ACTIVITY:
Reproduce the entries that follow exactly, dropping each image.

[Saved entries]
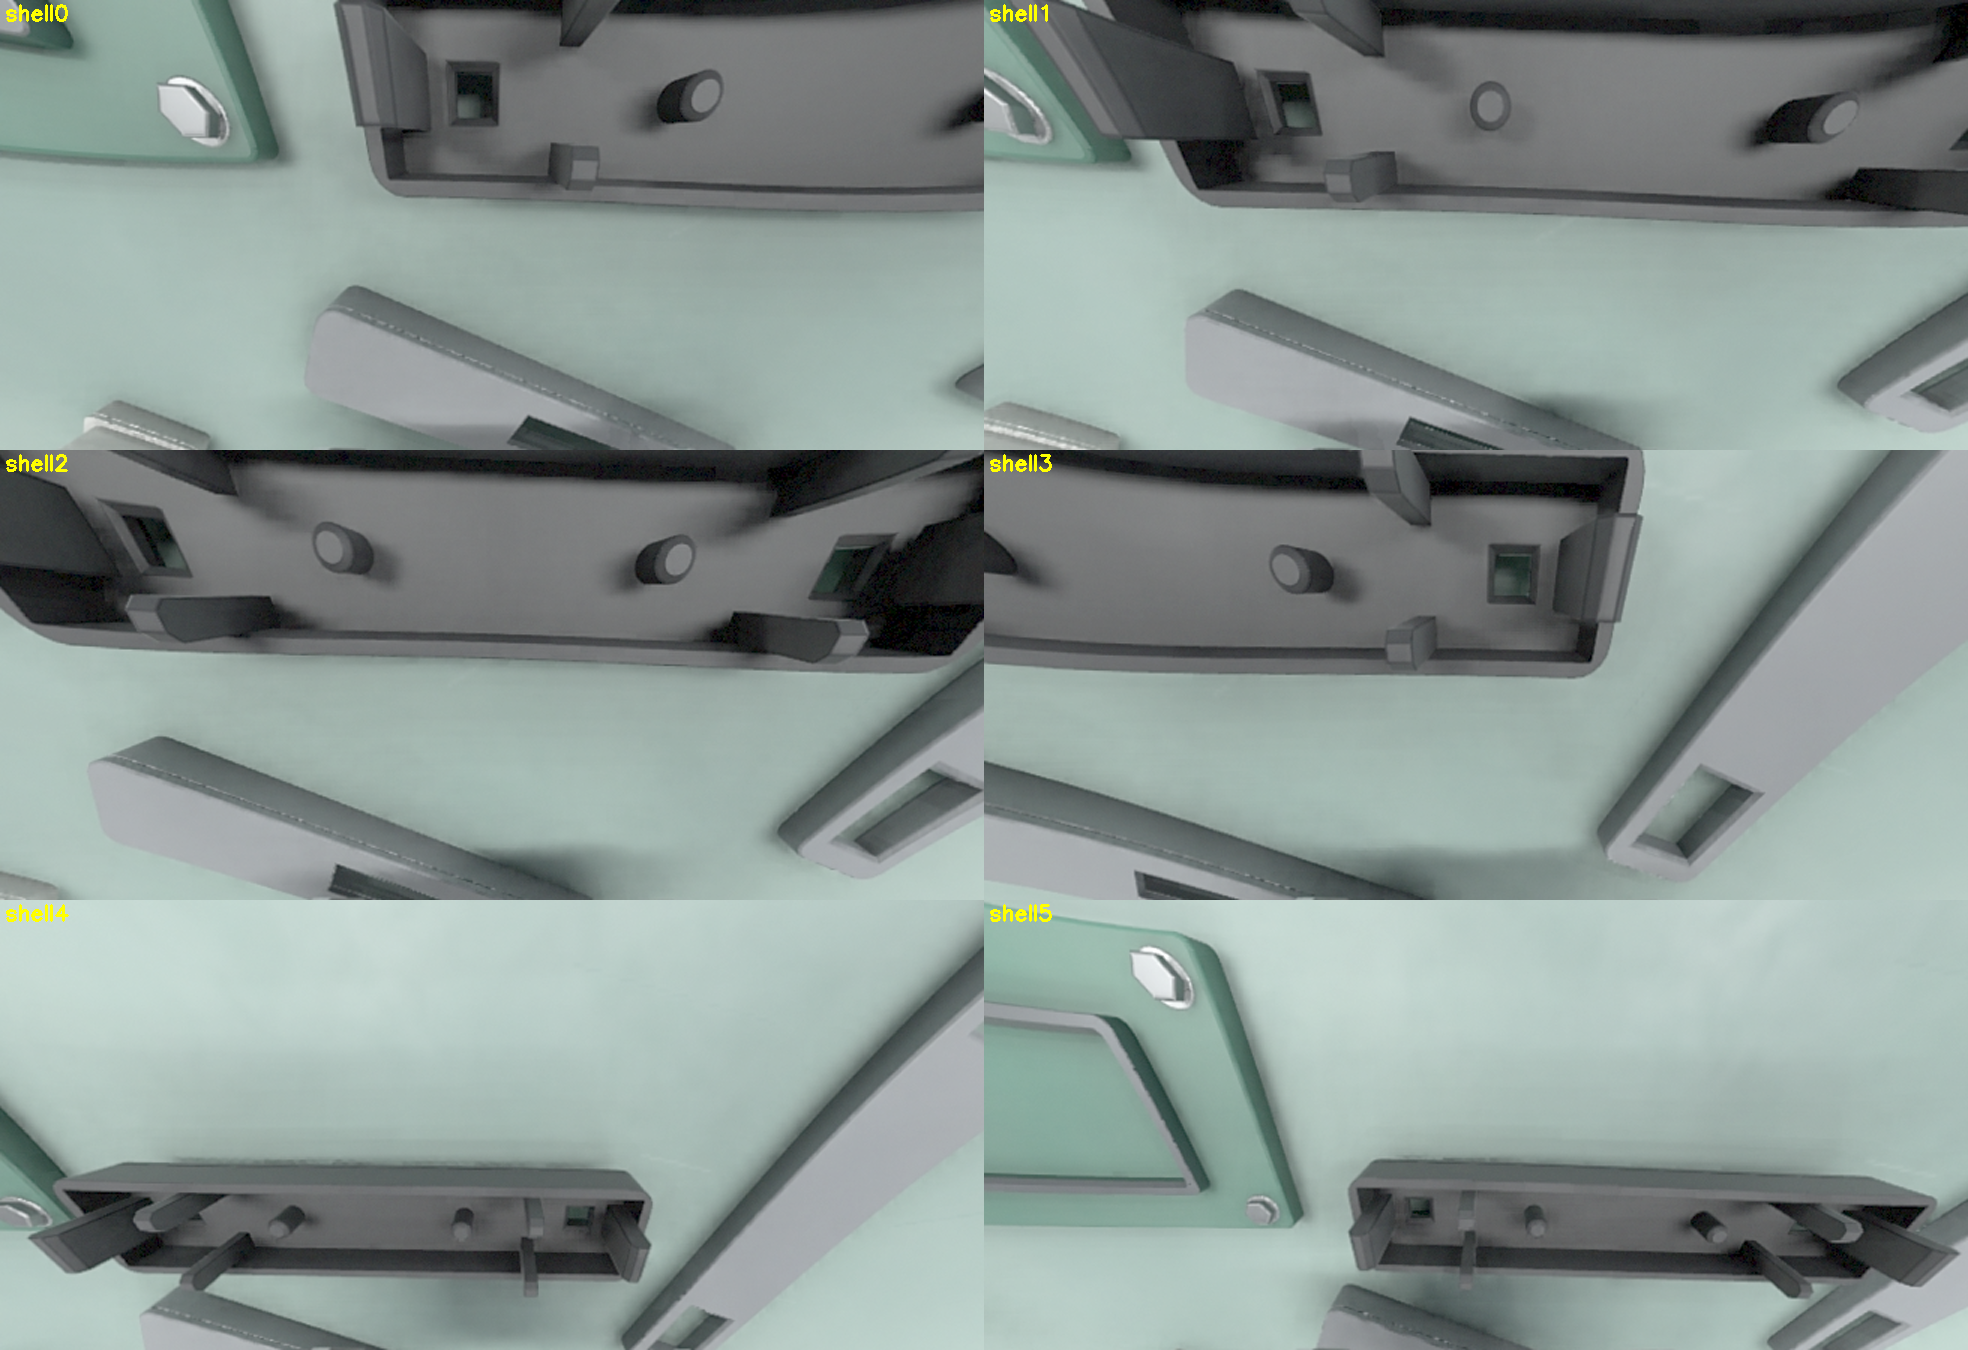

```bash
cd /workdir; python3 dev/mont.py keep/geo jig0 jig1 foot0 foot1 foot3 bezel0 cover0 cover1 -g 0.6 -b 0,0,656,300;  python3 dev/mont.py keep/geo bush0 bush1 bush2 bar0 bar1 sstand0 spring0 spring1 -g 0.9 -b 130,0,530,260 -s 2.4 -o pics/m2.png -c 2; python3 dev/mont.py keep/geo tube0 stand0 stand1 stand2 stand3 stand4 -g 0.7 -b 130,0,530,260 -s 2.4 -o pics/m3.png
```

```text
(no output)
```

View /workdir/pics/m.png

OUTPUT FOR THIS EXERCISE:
```bash
cd /workdir; python3 dev/mont.py keep/geo jig0 jig1 foot0 foot1 foot3 bezel0 cover0 cover1 -g 0.6 -b 0,0,656,300;  python3 dev/mont.py keep/geo bush0 bush1 bush2 bar0 bar1 sstand0 spring0 spring1 -g 0.9 -b 130,0,530,260 -s 2.4 -o pics/m2.png -c 2; python3 dev/mont.py keep/geo tube0 stand0 stand1 stand2 stand3 stand4 -g 0.7 -b 130,0,530,260 -s 2.4 -o pics/m3.png
```

```text
(no output)
```

View /workdir/pics/m.png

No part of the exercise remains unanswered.